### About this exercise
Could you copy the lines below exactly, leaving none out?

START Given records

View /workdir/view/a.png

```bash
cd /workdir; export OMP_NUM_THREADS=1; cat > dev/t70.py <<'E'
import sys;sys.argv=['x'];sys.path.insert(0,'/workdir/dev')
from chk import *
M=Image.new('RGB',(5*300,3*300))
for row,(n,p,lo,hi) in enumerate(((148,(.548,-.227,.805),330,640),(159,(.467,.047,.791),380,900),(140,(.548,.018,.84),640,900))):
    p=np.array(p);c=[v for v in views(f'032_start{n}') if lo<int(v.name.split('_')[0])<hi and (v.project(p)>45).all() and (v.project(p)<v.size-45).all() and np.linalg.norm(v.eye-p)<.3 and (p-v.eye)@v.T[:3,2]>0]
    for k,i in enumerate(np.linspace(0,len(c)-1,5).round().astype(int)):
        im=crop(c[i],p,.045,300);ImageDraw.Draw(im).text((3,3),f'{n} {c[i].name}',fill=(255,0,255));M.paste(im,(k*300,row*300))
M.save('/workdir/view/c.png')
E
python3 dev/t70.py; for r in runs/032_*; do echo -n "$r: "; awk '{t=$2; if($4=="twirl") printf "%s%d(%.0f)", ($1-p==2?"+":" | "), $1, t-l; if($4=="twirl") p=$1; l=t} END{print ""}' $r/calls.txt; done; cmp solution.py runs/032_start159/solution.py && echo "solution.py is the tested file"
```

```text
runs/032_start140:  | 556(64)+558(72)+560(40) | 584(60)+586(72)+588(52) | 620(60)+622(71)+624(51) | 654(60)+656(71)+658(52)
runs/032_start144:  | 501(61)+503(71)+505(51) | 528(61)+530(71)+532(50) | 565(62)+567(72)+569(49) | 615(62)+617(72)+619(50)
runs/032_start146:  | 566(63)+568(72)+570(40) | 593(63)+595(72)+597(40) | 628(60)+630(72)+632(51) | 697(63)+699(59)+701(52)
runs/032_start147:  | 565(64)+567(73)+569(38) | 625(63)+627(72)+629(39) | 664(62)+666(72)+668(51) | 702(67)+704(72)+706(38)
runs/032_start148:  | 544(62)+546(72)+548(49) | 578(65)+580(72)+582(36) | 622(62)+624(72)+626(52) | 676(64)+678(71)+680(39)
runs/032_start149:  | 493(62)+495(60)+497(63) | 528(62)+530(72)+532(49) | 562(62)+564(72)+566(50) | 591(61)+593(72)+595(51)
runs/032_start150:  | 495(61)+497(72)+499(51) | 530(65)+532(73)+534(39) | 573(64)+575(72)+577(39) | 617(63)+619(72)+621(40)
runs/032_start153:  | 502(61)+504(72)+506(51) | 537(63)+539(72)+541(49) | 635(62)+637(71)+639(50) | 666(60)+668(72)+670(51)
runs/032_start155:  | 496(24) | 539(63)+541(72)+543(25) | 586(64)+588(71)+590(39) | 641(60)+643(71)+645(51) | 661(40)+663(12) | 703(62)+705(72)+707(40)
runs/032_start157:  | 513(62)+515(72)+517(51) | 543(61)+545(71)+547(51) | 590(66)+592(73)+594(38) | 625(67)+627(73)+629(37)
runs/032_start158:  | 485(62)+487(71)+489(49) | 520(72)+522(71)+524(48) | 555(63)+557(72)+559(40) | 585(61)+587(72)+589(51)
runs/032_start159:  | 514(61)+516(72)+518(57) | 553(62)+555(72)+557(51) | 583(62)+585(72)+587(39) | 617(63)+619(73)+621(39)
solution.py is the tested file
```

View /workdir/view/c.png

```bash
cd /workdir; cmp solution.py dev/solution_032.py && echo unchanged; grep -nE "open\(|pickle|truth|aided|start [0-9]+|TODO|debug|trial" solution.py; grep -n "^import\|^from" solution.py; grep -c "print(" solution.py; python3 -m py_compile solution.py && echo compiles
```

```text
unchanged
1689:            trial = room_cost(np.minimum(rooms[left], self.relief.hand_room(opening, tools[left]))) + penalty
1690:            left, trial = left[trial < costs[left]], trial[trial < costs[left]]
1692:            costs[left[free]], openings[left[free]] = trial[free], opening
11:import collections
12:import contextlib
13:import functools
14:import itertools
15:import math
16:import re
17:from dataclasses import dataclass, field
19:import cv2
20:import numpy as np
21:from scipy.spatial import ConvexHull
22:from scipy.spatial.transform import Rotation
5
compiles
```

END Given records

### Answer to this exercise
View /workdir/view/a.png

```bash
cd /workdir; export OMP_NUM_THREADS=1; cat > dev/t70.py <<'E'
import sys;sys.argv=['x'];sys.path.insert(0,'/workdir/dev')
from chk import *
M=Image.new('RGB',(5*300,3*300))
for row,(n,p,lo,hi) in enumerate(((148,(.548,-.227,.805),330,640),(159,(.467,.047,.791),380,900),(140,(.548,.018,.84),640,900))):
    p=np.array(p);c=[v for v in views(f'032_start{n}') if lo<int(v.name.split('_')[0])<hi and (v.project(p)>45).all() and (v.project(p)<v.size-45).all() and np.linalg.norm(v.eye-p)<.3 and (p-v.eye)@v.T[:3,2]>0]
    for k,i in enumerate(np.linspace(0,len(c)-1,5).round().astype(int)):
        im=crop(c[i],p,.045,300);ImageDraw.Draw(im).text((3,3),f'{n} {c[i].name}',fill=(255,0,255));M.paste(im,(k*300,row*300))
M.save('/workdir/view/c.png')
E
python3 dev/t70.py; for r in runs/032_*; do echo -n "$r: "; awk '{t=$2; if($4=="twirl") printf "%s%d(%.0f)", ($1-p==2?"+":" | "), $1, t-l; if($4=="twirl") p=$1; l=t} END{print ""}' $r/calls.txt; done; cmp solution.py runs/032_start159/solution.py && echo "solution.py is the tested file"
```

```text
runs/032_start140:  | 556(64)+558(72)+560(40) | 584(60)+586(72)+588(52) | 620(60)+622(71)+624(51) | 654(60)+656(71)+658(52)
runs/032_start144:  | 501(61)+503(71)+505(51) | 528(61)+530(71)+532(50) | 565(62)+567(72)+569(49) | 615(62)+617(72)+619(50)
runs/032_start146:  | 566(63)+568(72)+570(40) | 593(63)+595(72)+597(40) | 628(60)+630(72)+632(51) | 697(63)+699(59)+701(52)
runs/032_start147:  | 565(64)+567(73)+569(38) | 625(63)+627(72)+629(39) | 664(62)+666(72)+668(51) | 702(67)+704(72)+706(38)
runs/032_start148:  | 544(62)+546(72)+548(49) | 578(65)+580(72)+582(36) | 622(62)+624(72)+626(52) | 676(64)+678(71)+680(39)
runs/032_start149:  | 493(62)+495(60)+497(63) | 528(62)+530(72)+532(49) | 562(62)+564(72)+566(50) | 591(61)+593(72)+595(51)
runs/032_start150:  | 495(61)+497(72)+499(51) | 530(65)+532(73)+534(39) | 573(64)+575(72)+577(39) | 617(63)+619(72)+621(40)
runs/032_start153:  | 502(61)+504(72)+506(51) | 537(63)+539(72)+541(49) | 635(62)+637(71)+639(50) | 666(60)+668(72)+670(51)
runs/032_start155:  | 496(24) | 539(63)+541(72)+543(25) | 586(64)+588(71)+590(39) | 641(60)+643(71)+645(51) | 661(40)+663(12) | 703(62)+705(72)+707(40)
runs/032_start157:  | 513(62)+515(72)+517(51) | 543(61)+545(71)+547(51) | 590(66)+592(73)+594(38) | 625(67)+627(73)+629(37)
runs/032_start158:  | 485(62)+487(71)+489(49) | 520(72)+522(71)+524(48) | 555(63)+557(72)+559(40) | 585(61)+587(72)+589(51)
runs/032_start159:  | 514(61)+516(72)+518(57) | 553(62)+555(72)+557(51) | 583(62)+585(72)+587(39) | 617(63)+619(73)+621(39)
solution.py is the tested file
```

View /workdir/view/c.png

```bash
cd /workdir; cmp solution.py dev/solution_032.py && echo unchanged; grep -nE "open\(|pickle|truth|aided|start [0-9]+|TODO|debug|trial" solution.py; grep -n "^import\|^from" solution.py; grep -c "print(" solution.py; python3 -m py_compile solution.py && echo compiles
```

```text
unchanged
1689:            trial = room_cost(np.minimum(rooms[left], self.relief.hand_room(opening, tools[left]))) + penalty
1690:            left, trial = left[trial < costs[left]], trial[trial < costs[left]]
1692:            costs[left[free]], openings[left[free]] = trial[free], opening
11:import collections
12:import contextlib
13:import functools
14:import itertools
15:import math
16:import re
17:from dataclasses import dataclass, field
19:import cv2
20:import numpy as np
21:from scipy.spatial import ConvexHull
22:from scipy.spatial.transform import Rotation
5
compiles
```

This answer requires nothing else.